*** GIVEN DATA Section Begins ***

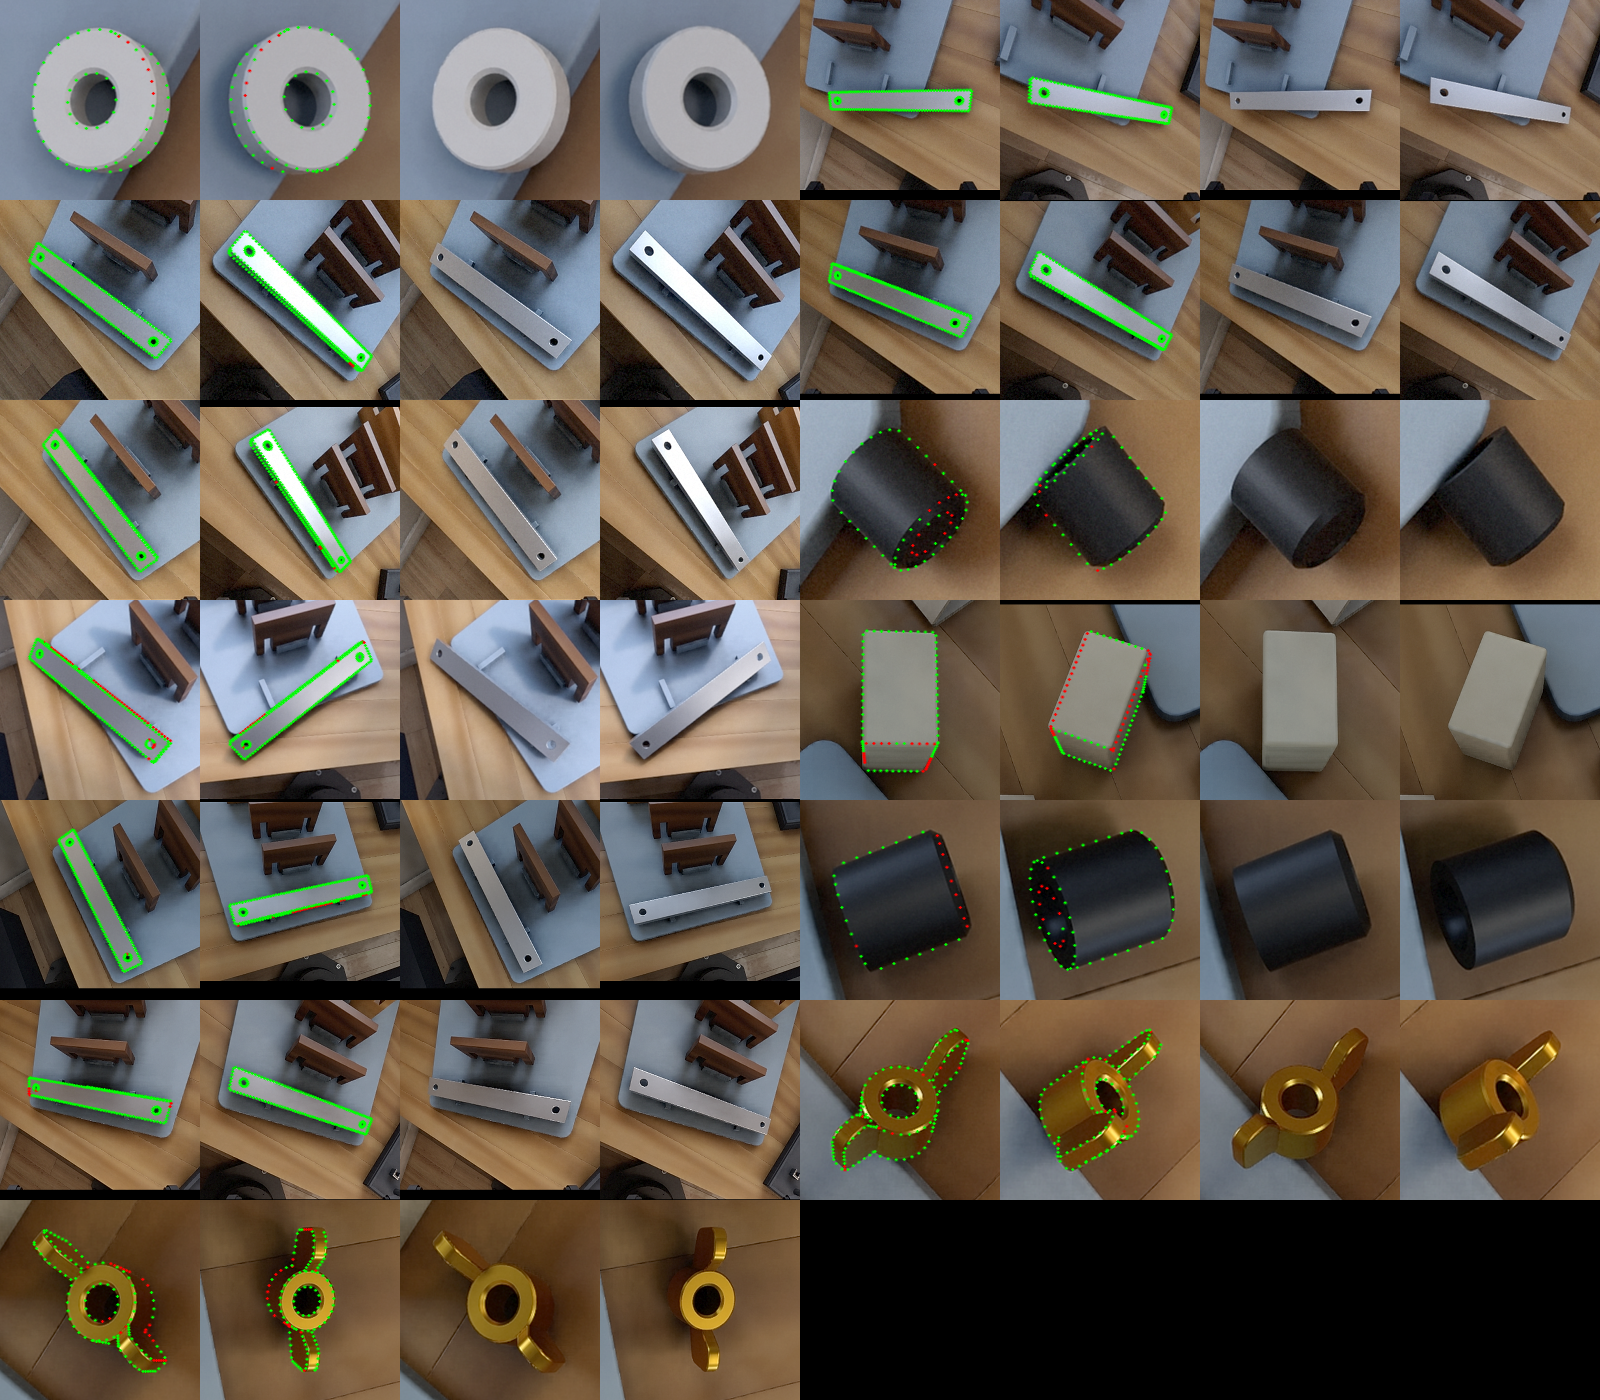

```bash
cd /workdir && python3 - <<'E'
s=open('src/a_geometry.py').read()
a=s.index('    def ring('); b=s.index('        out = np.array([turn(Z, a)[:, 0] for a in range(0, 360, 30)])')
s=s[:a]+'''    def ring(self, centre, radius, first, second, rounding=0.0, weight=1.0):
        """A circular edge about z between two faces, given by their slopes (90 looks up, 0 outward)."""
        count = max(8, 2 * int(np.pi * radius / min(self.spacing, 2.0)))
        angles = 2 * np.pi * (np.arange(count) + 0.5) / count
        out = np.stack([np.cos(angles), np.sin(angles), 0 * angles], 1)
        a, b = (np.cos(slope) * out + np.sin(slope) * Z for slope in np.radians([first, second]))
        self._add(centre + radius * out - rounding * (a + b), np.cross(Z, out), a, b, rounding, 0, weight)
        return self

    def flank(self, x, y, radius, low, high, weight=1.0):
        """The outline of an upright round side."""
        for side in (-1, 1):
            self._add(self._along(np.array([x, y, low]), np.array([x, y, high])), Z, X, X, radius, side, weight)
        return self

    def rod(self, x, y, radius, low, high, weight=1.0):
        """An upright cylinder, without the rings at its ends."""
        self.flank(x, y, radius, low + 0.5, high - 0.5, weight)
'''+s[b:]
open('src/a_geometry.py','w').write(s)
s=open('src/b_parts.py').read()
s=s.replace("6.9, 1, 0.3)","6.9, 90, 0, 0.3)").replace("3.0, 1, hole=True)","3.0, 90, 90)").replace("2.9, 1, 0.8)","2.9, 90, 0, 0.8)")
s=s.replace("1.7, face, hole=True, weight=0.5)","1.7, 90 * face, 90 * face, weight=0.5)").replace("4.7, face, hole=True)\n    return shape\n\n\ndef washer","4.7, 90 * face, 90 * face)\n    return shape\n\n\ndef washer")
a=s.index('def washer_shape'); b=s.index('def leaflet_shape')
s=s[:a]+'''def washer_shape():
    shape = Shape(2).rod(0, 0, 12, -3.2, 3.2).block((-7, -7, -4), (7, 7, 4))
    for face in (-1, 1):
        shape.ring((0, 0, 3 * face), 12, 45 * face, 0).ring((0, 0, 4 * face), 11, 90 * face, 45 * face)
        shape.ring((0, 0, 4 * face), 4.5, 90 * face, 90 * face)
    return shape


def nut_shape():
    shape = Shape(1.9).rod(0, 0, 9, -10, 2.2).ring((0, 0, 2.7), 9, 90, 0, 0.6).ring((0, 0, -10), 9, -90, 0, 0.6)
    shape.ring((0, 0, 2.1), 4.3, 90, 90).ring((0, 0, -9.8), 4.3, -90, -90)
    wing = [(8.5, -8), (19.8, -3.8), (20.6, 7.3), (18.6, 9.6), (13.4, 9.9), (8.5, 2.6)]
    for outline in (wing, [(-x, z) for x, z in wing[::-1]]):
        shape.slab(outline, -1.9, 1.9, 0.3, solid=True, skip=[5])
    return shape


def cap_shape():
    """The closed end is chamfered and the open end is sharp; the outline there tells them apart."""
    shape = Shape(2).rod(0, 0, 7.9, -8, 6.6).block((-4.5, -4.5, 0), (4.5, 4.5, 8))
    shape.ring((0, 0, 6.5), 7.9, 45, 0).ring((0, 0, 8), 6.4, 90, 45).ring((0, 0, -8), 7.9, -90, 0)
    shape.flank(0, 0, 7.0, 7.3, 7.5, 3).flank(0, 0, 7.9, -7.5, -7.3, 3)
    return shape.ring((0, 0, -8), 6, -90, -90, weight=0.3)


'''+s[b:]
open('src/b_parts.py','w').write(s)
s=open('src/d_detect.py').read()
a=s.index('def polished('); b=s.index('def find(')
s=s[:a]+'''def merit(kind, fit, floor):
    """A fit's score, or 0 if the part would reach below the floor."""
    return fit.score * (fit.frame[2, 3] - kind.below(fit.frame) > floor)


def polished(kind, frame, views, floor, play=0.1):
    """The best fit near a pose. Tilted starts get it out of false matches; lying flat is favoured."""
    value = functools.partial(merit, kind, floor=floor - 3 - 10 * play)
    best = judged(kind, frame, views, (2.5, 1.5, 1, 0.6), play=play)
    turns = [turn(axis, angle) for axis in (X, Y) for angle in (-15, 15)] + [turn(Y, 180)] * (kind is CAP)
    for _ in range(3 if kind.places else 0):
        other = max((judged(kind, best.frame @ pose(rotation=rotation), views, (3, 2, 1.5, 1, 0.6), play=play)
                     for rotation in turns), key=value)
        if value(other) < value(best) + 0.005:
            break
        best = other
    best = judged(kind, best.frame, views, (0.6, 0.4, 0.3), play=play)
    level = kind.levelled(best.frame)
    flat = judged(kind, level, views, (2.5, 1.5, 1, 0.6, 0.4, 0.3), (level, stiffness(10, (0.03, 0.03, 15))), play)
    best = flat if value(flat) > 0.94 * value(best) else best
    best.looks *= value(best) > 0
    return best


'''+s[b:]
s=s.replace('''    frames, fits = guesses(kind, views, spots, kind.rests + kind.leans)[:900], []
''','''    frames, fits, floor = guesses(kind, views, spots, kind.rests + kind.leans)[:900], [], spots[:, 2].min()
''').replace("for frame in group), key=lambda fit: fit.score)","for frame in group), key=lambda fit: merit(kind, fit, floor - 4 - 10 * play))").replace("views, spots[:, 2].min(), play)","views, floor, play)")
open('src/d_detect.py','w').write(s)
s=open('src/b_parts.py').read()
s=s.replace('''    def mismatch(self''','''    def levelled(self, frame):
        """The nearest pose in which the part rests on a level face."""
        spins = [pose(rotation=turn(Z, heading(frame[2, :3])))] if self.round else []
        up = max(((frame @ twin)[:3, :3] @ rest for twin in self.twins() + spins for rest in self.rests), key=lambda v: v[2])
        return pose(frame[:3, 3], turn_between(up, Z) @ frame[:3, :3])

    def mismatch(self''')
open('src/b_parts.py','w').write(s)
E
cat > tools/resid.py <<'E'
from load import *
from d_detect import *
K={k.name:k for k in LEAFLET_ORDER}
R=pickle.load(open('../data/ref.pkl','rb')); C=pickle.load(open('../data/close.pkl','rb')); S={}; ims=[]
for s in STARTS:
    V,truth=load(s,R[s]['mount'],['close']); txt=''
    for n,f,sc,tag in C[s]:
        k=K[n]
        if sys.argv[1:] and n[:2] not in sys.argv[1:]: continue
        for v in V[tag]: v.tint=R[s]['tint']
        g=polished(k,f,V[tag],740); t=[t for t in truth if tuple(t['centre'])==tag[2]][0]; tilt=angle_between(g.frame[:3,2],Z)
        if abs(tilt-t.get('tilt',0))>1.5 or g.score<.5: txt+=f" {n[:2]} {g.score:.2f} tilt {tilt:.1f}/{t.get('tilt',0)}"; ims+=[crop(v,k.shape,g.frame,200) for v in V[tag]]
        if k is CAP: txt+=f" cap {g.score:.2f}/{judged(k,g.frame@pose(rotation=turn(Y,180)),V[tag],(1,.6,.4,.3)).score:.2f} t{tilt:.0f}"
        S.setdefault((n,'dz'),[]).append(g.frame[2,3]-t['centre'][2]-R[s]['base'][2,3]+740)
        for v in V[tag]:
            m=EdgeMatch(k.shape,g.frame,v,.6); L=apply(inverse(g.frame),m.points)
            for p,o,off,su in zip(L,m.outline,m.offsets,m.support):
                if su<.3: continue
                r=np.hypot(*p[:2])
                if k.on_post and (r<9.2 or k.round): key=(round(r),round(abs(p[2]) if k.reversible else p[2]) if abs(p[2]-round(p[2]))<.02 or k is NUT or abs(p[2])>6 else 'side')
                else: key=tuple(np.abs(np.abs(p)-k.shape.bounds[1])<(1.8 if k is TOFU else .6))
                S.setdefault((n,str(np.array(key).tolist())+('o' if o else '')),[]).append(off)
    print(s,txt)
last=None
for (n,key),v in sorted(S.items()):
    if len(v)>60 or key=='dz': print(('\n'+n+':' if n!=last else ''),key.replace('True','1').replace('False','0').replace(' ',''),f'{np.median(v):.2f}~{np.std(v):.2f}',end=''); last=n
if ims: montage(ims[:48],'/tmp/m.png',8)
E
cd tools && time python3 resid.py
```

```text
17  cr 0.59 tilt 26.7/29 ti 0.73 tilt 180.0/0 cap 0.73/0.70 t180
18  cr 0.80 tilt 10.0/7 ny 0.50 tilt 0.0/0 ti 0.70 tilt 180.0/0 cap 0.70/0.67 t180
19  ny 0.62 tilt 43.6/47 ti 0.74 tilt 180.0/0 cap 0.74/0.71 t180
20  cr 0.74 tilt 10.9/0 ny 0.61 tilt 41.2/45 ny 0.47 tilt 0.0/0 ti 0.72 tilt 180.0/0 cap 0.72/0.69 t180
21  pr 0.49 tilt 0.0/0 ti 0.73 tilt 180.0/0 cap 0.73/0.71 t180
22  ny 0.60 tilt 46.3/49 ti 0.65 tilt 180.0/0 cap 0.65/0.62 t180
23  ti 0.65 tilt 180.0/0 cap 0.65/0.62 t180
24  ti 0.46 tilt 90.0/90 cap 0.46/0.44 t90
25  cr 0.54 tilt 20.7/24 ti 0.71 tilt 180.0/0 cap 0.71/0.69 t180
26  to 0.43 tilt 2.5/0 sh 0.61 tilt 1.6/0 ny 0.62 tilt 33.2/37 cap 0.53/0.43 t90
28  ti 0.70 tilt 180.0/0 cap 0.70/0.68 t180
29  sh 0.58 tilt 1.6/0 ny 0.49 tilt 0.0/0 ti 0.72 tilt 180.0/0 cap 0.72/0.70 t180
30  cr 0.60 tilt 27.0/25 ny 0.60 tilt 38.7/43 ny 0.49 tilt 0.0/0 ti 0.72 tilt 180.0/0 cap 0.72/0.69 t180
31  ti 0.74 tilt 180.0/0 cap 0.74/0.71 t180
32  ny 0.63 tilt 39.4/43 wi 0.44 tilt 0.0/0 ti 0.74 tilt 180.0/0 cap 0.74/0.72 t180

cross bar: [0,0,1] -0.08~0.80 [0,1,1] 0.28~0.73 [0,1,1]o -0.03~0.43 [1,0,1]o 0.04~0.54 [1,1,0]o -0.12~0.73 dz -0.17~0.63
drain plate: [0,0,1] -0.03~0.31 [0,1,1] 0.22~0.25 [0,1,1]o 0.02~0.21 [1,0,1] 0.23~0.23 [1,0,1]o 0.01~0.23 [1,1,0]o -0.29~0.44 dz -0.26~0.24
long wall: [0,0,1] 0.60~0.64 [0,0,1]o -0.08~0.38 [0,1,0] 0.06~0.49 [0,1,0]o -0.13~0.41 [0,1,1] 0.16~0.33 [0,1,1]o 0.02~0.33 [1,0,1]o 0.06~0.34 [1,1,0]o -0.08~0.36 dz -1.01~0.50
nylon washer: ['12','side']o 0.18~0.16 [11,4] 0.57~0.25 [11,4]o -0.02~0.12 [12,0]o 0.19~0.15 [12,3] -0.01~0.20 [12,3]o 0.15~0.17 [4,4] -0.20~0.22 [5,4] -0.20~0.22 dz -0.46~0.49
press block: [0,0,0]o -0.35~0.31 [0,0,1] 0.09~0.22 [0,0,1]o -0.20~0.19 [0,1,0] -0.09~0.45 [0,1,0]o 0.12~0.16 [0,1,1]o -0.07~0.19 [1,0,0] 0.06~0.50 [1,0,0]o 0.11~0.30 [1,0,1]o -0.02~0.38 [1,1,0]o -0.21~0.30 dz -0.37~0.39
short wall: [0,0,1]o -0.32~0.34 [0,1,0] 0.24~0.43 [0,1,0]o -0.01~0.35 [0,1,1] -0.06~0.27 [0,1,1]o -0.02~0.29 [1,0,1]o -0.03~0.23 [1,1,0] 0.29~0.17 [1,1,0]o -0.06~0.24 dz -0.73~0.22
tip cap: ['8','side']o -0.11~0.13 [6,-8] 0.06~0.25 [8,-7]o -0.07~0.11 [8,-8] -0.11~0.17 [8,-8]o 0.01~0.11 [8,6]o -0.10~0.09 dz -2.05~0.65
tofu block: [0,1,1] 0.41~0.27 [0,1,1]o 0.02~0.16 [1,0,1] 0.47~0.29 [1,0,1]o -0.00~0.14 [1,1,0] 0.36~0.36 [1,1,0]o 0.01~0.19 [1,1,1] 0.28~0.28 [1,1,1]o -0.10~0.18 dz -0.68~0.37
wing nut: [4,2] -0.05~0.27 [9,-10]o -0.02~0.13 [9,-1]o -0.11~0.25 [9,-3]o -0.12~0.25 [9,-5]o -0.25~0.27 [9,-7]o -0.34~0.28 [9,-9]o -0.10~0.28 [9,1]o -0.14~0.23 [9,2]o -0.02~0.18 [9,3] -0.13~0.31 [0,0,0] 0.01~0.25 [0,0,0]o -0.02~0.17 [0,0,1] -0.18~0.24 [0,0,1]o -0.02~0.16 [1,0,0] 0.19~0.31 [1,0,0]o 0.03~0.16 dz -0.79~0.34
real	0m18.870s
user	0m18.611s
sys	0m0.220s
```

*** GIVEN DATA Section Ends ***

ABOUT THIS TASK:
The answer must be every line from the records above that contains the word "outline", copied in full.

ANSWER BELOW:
        """The outline of an upright round side."""
    for outline in (wing, [(-x, z) for x, z in wing[::-1]]):
        shape.slab(outline, -1.9, 1.9, 0.3, solid=True, skip=[5])
    """The closed end is chamfered and the open end is sharp; the outline there tells them apart."""
            for p,o,off,su in zip(L,m.outline,m.offsets,m.support):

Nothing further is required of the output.